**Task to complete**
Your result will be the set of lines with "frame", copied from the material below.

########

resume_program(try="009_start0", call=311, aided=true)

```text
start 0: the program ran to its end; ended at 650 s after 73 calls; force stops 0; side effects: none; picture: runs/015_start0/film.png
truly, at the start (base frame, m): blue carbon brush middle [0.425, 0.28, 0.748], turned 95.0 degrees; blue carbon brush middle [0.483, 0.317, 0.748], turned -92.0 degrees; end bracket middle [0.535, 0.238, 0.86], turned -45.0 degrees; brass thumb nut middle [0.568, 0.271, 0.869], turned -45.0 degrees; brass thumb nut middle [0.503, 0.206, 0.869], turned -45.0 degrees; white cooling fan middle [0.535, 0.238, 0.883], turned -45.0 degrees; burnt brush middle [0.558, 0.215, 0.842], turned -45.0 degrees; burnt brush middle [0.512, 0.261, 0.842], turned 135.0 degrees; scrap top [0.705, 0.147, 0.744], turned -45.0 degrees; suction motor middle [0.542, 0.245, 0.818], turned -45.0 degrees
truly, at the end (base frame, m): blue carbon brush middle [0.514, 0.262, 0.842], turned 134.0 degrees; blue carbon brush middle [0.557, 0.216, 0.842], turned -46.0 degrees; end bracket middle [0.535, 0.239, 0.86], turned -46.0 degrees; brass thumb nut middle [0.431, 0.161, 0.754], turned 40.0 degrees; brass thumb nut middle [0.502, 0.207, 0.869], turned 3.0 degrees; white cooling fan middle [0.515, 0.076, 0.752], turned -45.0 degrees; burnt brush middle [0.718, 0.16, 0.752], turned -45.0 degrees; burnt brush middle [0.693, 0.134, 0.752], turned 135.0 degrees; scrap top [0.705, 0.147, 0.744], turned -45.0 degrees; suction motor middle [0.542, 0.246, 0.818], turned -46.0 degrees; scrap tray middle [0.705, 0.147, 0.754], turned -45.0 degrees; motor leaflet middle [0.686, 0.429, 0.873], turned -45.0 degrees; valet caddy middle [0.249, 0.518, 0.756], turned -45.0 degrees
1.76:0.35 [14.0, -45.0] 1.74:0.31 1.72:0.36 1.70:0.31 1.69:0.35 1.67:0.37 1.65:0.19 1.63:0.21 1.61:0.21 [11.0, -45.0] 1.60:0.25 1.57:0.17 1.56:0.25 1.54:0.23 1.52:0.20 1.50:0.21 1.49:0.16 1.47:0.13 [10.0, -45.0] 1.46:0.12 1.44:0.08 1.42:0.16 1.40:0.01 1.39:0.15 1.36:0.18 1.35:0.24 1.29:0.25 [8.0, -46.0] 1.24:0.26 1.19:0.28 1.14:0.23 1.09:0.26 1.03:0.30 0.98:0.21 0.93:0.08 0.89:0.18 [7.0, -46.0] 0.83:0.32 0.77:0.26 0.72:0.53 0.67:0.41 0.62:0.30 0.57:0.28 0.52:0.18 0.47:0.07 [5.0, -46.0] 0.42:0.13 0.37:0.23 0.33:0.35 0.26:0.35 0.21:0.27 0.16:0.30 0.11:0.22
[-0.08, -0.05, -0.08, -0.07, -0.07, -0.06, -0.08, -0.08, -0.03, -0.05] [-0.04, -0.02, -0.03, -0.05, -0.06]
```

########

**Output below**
truly, at the start (base frame, m): blue carbon brush middle [0.425, 0.28, 0.748], turned 95.0 degrees; blue carbon brush middle [0.483, 0.317, 0.748], turned -92.0 degrees; end bracket middle [0.535, 0.238, 0.86], turned -45.0 degrees; brass thumb nut middle [0.568, 0.271, 0.869], turned -45.0 degrees; brass thumb nut middle [0.503, 0.206, 0.869], turned -45.0 degrees; white cooling fan middle [0.535, 0.238, 0.883], turned -45.0 degrees; burnt brush middle [0.558, 0.215, 0.842], turned -45.0 degrees; burnt brush middle [0.512, 0.261, 0.842], turned 135.0 degrees; scrap top [0.705, 0.147, 0.744], turned -45.0 degrees; suction motor middle [0.542, 0.245, 0.818], turned -45.0 degrees
truly, at the end (base frame, m): blue carbon brush middle [0.514, 0.262, 0.842], turned 134.0 degrees; blue carbon brush middle [0.557, 0.216, 0.842], turned -46.0 degrees; end bracket middle [0.535, 0.239, 0.86], turned -46.0 degrees; brass thumb nut middle [0.431, 0.161, 0.754], turned 40.0 degrees; brass thumb nut middle [0.502, 0.207, 0.869], turned 3.0 degrees; white cooling fan middle [0.515, 0.076, 0.752], turned -45.0 degrees; burnt brush middle [0.718, 0.16, 0.752], turned -45.0 degrees; burnt brush middle [0.693, 0.134, 0.752], turned 135.0 degrees; scrap top [0.705, 0.147, 0.744], turned -45.0 degrees; suction motor middle [0.542, 0.246, 0.818], turned -46.0 degrees; scrap tray middle [0.705, 0.147, 0.754], turned -45.0 degrees; motor leaflet middle [0.686, 0.429, 0.873], turned -45.0 degrees; valet caddy middle [0.249, 0.518, 0.756], turned -45.0 degrees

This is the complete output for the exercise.